Quick summary
MK-677 (Ibutamoren) is an orally active ghrelin mimetic that stimulates sustained GH and IGF-1 increases with once-daily dosing. It is technically not a peptide but is widely used in the peptide community for muscle, sleep, and anti-aging applications.
Overview
MK-677 (ibutamoren, ibutamoren mesylate; development code MK-0677; also designated L-163,191) is a non-peptide, orally bioavailable spiroindoline compound that acts as a potent, selective, and long-acting ghrelin receptor agonist. It is classified as a growth hormone secretagogue (GHS) because its primary pharmacological effect is to stimulate pulsatile growth hormone (GH) release from the anterior pituitary — an action it achieves by mimicking the endogenous hunger hormone ghrelin at the growth hormone secretagogue receptor 1a (GHSR-1a).
Unlike injectable GH-releasing peptides (GHRPs) such as GHRP-6 or hexarelin, which are administered subcutaneously multiple times per day, MK-677 is taken orally once daily. Its plasma half-life of approximately 24 hours allows for sustained elevation of GH and insulin-like growth factor 1 (IGF-1) with a single dose, more closely approximating the GH profile of healthy young adults in older populations where GH secretion has declined with age (somatopause). This oral convenience — combined with the combination of GH axis stimulation, improved sleep quality, and perceived improvements in body composition — has made MK-677 one of the most widely self-administered research chemicals in biohacker and fitness communities despite having no FDA approval for any indication.

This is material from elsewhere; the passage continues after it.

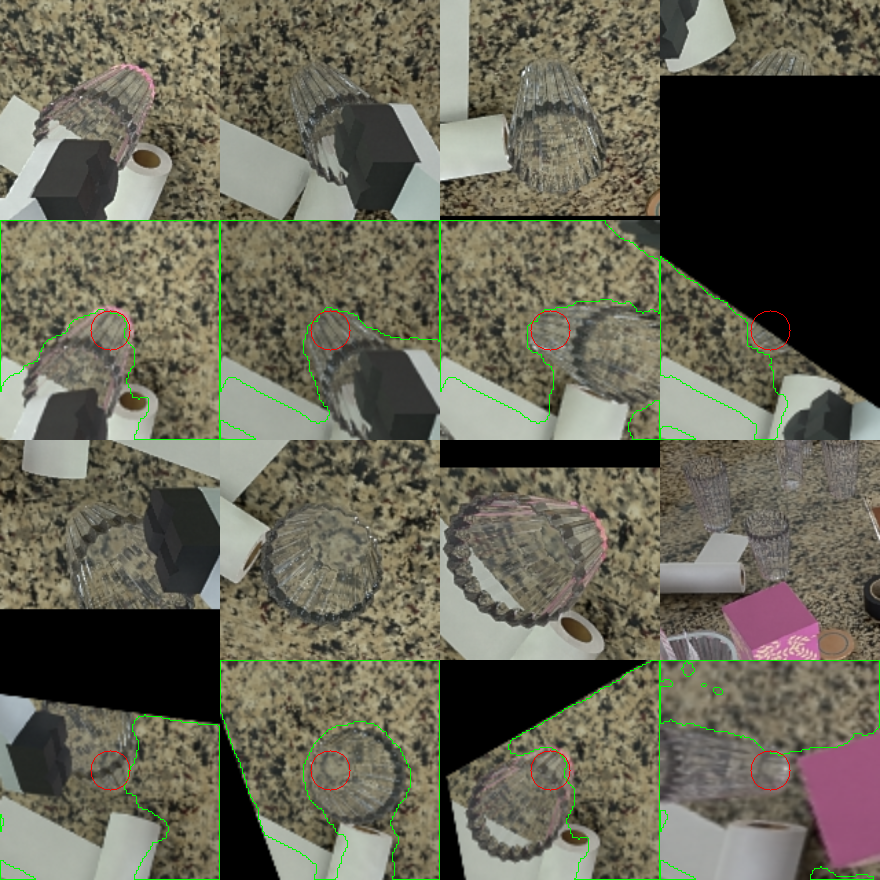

Structurally, MK-677 was originally discovered and developed by Merck & Co., Inc. through the 1990s and 2000s as a potential treatment for muscle-wasting conditions, osteoporosis, and growth hormone deficiency in elderly populations. Although it advanced through phase 2 and one phase 3 trial, Merck discontinued development after a cardiac safety study in elderly patients was terminated early due to an excess of congestive heart failure events in the MK-677 group (6.5% vs 1.7% placebo), contributing to the company's decision not to pursue FDA approval. The compound is not a peptide and is therefore not subject to the 2023 FDA final rule restricting peptide compounding, but the FDA has issued warning letters to supplement manufacturers marketing it for human consumption. It is prohibited by the World Anti-Doping Agency (WADA) under S2 (peptide hormones, growth factors, related substances) and is classified as an unapproved new drug when sold for human use in the United States.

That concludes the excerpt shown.